D’où la multiplication de ses offres. Souvent des idées anciennes mais adaptées au présent et développées : sélection et présentation d’ouvrages en lien avec l’actualité du local à l’international ; expositions sur tous sujets ; conférences ; rencontres et signatures d’auteur ; concerts auxquels s’ajoute la kyrielle de supports et moyens susceptibles d’attirer et de satisfaire, entre autres, outre les classiques livres, bd, mangas, vidéos, dvd, des accès de chez soi aux catalogues, à des fonds y compris musicaux en ligne, des postes informatiques dévolus à la consultation et à la formation web, des salles de musique avec sono et collection de vinyles, clavier et piano numériques, salles d’enregistrement, de projections, salons réservés, kiosques d’isolement, postes de jeux en ligne, mobiliers d’un confort inimaginable il y a seulement une ou deux décennies, voire attractions ludiques.

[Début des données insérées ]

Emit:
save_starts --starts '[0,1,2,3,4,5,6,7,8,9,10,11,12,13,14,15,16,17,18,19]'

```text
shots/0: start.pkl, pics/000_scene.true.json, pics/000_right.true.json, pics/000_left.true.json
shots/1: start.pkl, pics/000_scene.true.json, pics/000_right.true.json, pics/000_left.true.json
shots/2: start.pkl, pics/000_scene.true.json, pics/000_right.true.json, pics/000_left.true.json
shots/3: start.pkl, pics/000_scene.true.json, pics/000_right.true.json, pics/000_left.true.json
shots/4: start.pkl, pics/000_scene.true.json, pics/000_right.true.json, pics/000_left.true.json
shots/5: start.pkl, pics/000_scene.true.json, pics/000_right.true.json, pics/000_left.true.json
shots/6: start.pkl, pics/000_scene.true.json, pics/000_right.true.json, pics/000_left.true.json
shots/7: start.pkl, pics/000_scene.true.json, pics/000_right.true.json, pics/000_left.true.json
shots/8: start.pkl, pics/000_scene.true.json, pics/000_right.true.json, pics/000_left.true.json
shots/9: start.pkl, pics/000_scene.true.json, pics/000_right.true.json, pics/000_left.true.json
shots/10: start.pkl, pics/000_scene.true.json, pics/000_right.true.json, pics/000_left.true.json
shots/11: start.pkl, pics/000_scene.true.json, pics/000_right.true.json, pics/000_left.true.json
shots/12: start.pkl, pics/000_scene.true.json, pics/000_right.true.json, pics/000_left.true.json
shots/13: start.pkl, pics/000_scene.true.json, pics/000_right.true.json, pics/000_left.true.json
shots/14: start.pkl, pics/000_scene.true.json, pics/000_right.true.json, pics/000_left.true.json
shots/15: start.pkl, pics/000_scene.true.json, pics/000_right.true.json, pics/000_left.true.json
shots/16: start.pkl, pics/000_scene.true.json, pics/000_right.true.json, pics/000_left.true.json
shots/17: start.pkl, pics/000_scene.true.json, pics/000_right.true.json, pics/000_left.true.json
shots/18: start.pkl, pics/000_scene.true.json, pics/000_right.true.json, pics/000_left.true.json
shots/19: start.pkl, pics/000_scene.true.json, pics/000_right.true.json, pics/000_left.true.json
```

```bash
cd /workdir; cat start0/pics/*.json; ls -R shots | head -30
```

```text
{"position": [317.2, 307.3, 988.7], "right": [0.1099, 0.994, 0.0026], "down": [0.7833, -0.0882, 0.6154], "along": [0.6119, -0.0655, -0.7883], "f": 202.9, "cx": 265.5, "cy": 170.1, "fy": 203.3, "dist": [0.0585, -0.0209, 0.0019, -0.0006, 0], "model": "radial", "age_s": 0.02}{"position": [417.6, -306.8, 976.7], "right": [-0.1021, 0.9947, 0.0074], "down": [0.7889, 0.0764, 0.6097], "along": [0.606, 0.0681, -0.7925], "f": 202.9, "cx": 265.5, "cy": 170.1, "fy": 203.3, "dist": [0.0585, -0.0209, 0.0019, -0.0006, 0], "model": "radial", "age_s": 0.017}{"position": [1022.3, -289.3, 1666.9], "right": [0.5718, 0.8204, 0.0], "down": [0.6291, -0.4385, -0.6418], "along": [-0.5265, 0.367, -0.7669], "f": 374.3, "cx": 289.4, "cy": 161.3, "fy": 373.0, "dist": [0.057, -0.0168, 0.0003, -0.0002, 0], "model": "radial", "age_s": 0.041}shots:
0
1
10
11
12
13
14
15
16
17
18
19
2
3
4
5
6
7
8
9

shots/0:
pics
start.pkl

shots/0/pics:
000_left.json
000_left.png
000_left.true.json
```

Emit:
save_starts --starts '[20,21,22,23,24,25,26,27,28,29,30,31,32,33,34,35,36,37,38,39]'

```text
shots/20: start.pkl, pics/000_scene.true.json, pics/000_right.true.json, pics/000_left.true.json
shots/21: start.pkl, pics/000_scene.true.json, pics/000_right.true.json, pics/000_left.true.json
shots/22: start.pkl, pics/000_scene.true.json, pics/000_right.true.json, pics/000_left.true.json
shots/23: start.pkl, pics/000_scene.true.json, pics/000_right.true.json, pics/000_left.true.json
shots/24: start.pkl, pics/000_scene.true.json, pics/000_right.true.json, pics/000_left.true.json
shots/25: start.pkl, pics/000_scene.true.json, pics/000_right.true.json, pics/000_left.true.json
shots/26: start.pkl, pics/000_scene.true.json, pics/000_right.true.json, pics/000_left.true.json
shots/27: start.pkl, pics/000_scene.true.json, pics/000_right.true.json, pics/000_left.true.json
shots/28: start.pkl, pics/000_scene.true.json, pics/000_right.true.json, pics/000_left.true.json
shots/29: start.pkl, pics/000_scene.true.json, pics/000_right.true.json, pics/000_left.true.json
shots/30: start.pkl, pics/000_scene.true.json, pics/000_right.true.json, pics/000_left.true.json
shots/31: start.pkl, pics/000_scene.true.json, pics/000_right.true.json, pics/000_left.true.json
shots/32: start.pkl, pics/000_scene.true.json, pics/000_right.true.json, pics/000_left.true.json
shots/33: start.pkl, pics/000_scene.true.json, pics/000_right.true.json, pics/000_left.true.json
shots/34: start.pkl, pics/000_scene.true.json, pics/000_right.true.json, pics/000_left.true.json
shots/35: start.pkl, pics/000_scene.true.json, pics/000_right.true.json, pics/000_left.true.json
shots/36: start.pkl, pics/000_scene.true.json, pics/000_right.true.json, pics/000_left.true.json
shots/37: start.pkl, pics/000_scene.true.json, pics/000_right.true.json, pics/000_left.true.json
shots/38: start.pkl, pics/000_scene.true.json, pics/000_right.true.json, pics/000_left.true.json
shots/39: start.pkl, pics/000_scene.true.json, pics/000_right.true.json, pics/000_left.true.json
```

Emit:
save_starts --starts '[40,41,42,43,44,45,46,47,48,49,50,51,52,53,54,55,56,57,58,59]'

Outil de la démocratie, la médiathèque, en voulant répondre à la pluralité de ses exigences, court le risque d’une tyrannie des attentes, de perdre le sens de son projet premier, de sa mission première comme le précisait le rapport Vandevoorde** : « documenter et informer chaque citoyen dans tous les domaines, aider à la formation initiale et continue » en s’appuyant, comme si cela était entendu et allait de soi, sur un corpus de fonds susceptibles de nourrir, guider, élaborer sa culture, afin de le construire ouvert, clairvoyant, libre et fraternel ; en un mot épuisé, républicain.
Mission essentielle à la fois puissante et aux pieds d’argile. Rien de plus facile que d’orienter la politique d’acquisition des médiathèques, de les changer en agents de propagande qu’elle soit due aux directives d’un état, à des groupes de pression ou à des conservateurs en place.
En regard de ces dérives, leur fonction de garant d’une culture ouverte, plurielle, libre et respectueuse, susceptible d’offrir des sources fiables, des fonds équivalents aux revues à comité de lecture dernier recours face aux marées toujours plus puissantes des infox n’a sans doute jamais été aussi cruciale.

Un rôle qui les met au centre du jeu démocratique, cible des haines les plus diverses, elles aussi désespérément récurrentes quels que soient les temps et les lieux, du Serapeum d’Alexandrie, à la Bibliothèque de Ctésiphon, en passant par celle des Siks à Amritsar, celle de Mossoul, Jean Macé à Metz au cours des émeutes de 2023, celle nationale de Sarajevo en 1992 qu’évoquait le cardinal Lustiger lors de sa visite des ruines : « Quasi dans le noir et m’appuyant sur une étagère, j’ai mis la main sur un étron ».
Jean-François Pousse
* Lire les trois volets de la série Bibliothèques et Médiathèques, une histoire française
– La BNF, de Richelieu à Tolbiac
– Le temps des bibliothèques municipales
– Le temps des médiathèques
**Les bibliothèques en France. Rapport au Premier ministre établi en juillet 1981 par un groupe interministériel présidé par Pierre Vandevoorde, Directeur du livre. Ministère de la culture (Dalloz 1982).